Santo Domingo.– La capital dominicana fue escenario este domingo de una despedida solemne y multitudinaria al ingeniero Ramón Alburquerque Ramírez, figura clave del pensamiento político y académico nacional.
Cuyos restos fueron sepultados en el Jardín Memorial tras una serie de actos que recorrieron instituciones emblemáticas de la vida democrática del país.
El homenaje póstumo incluyó paradas en la Liga Municipal Dominicana, el Congreso Nacional y la Casa Nacional del Partido Revolucionario Moderno, espacios donde se resaltó la impronta institucional del exministro y ex presidente del Senado, fallecido el viernes a los 76 años tras enfrentar quebrantos de salud.

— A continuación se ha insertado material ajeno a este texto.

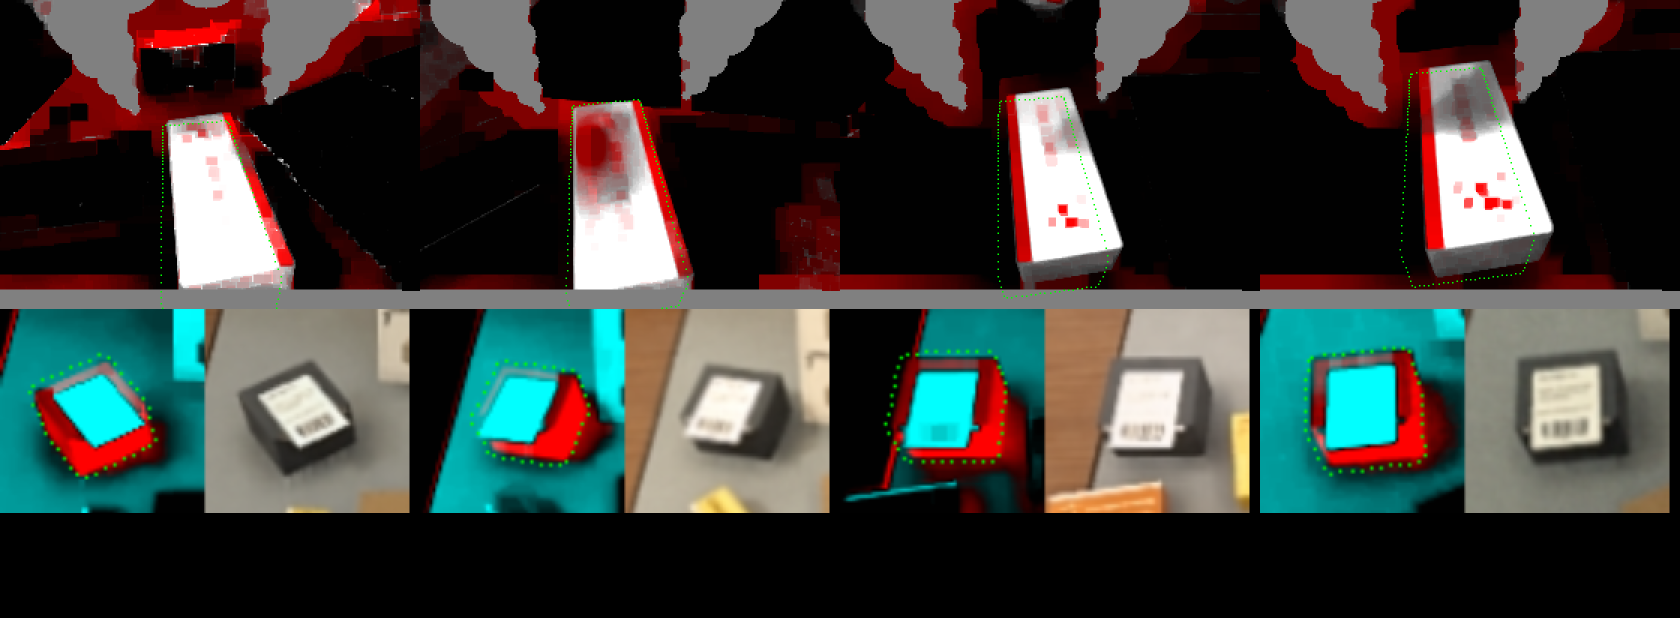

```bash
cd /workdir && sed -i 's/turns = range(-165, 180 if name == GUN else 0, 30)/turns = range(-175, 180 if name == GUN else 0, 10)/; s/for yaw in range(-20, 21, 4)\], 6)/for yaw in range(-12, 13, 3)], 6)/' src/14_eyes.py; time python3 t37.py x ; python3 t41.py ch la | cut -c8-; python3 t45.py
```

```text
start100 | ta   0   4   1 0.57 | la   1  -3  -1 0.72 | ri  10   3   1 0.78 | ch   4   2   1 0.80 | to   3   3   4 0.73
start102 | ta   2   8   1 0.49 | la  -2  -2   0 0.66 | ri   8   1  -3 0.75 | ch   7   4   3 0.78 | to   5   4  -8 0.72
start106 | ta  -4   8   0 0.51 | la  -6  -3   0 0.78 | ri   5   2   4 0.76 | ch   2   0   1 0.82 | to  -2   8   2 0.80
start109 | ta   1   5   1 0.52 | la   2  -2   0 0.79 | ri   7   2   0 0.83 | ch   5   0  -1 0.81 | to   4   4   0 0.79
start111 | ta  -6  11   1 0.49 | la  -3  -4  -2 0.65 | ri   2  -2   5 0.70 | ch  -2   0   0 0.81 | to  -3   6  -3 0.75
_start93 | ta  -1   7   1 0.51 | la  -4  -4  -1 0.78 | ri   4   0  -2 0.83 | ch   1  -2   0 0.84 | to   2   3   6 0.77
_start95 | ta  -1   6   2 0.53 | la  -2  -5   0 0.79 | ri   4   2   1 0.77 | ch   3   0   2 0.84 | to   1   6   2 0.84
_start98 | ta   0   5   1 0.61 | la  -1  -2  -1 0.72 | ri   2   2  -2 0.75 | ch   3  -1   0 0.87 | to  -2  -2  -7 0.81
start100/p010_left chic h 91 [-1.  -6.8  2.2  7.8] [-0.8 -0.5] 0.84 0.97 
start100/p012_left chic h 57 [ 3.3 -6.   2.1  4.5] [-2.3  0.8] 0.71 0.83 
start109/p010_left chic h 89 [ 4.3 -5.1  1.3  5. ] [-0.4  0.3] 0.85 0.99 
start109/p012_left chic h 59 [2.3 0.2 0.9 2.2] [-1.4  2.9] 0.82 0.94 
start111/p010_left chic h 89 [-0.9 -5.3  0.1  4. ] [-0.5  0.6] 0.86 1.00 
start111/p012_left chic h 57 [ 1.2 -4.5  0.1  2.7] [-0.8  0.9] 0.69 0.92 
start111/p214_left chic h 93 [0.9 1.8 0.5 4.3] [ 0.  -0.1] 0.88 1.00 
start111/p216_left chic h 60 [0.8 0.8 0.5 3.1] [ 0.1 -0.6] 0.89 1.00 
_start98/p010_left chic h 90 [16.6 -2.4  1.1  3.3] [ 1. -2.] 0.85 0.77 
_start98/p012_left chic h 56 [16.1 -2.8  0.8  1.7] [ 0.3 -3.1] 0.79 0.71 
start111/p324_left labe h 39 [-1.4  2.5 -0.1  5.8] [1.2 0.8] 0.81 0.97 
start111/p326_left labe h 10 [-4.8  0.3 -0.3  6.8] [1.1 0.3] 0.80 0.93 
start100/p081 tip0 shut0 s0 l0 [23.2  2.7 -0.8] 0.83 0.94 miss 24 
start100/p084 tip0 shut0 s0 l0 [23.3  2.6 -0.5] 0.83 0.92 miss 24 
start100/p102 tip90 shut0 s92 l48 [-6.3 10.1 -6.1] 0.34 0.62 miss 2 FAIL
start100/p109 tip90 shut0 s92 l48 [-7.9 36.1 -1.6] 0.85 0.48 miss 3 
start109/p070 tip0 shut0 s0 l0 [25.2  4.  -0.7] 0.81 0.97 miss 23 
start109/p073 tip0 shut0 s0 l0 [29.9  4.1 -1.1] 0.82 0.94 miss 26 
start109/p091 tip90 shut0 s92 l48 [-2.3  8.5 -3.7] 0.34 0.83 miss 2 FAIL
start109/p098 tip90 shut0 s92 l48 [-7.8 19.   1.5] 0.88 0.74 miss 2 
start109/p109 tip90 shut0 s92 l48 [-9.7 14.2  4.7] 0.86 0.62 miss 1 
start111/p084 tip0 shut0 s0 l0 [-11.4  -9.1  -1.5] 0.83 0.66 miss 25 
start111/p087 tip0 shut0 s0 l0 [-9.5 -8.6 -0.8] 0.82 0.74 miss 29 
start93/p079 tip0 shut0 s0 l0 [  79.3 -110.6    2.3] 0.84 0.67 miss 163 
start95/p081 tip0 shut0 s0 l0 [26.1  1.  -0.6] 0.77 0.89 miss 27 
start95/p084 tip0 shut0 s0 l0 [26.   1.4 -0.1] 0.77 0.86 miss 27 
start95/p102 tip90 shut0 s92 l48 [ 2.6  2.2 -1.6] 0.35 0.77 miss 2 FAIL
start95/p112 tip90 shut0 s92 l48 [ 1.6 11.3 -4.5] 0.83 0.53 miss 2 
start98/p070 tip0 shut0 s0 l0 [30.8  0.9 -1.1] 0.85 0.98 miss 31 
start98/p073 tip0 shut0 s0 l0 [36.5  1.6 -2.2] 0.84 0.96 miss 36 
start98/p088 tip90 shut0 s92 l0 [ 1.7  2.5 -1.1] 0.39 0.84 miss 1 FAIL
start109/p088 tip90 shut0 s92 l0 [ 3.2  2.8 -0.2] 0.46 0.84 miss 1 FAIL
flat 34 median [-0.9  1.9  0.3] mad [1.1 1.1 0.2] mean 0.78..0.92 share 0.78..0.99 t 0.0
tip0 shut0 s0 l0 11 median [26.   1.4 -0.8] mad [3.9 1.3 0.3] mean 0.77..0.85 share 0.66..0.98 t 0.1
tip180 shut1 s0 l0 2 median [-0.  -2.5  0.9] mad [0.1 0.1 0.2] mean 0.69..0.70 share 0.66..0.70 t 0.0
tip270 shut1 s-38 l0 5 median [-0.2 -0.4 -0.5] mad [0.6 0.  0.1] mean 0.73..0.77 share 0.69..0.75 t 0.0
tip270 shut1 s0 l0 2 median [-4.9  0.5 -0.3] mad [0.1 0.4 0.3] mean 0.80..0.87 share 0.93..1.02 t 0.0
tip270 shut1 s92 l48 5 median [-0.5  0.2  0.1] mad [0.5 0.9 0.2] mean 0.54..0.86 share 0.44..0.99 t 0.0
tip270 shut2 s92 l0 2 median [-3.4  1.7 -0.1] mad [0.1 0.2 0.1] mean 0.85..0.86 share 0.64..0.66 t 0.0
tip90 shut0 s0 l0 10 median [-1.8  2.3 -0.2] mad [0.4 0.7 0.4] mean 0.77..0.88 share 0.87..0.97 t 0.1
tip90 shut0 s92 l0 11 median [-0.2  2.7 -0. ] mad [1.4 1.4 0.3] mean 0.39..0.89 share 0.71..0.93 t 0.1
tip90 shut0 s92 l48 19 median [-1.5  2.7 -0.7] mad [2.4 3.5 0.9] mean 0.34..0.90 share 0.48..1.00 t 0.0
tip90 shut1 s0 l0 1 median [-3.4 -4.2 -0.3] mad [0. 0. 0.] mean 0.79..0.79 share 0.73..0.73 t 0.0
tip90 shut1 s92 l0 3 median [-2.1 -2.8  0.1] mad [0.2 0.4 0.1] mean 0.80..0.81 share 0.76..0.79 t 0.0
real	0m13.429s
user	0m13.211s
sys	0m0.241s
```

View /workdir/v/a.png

En la Liga Municipal Dominicana, Víctor D’Aza evocó el episodio de 1999 que colocó a Alburquerque en el centro de una crisis institucional, subrayando su determinación para preservar el funcionamiento del Congreso en un contexto de alta tensión política.
El dirigente reconoció que aquel momento fue interpretado con dureza en su tiempo y ofreció disculpas póstumas por las críticas recibidas, reivindicando la firmeza democrática del homenajeado.
Durante el acto en el Congreso Nacional, el presidente del Senado, Ricardo de los Santos, destacó la capacidad intelectual de Alburquerque y su influencia en la formación de criterios sobre políticas públicas.
Lo describió como un referente del debate de ideas, con una vocación permanente por el estudio y la argumentación rigurosa.
En la Casa Nacional del PRM, José Ignacio Paliza resaltó la dimensión humana del dirigente y rechazó calificativos que lo encasillaban como una figura de temperamento duro.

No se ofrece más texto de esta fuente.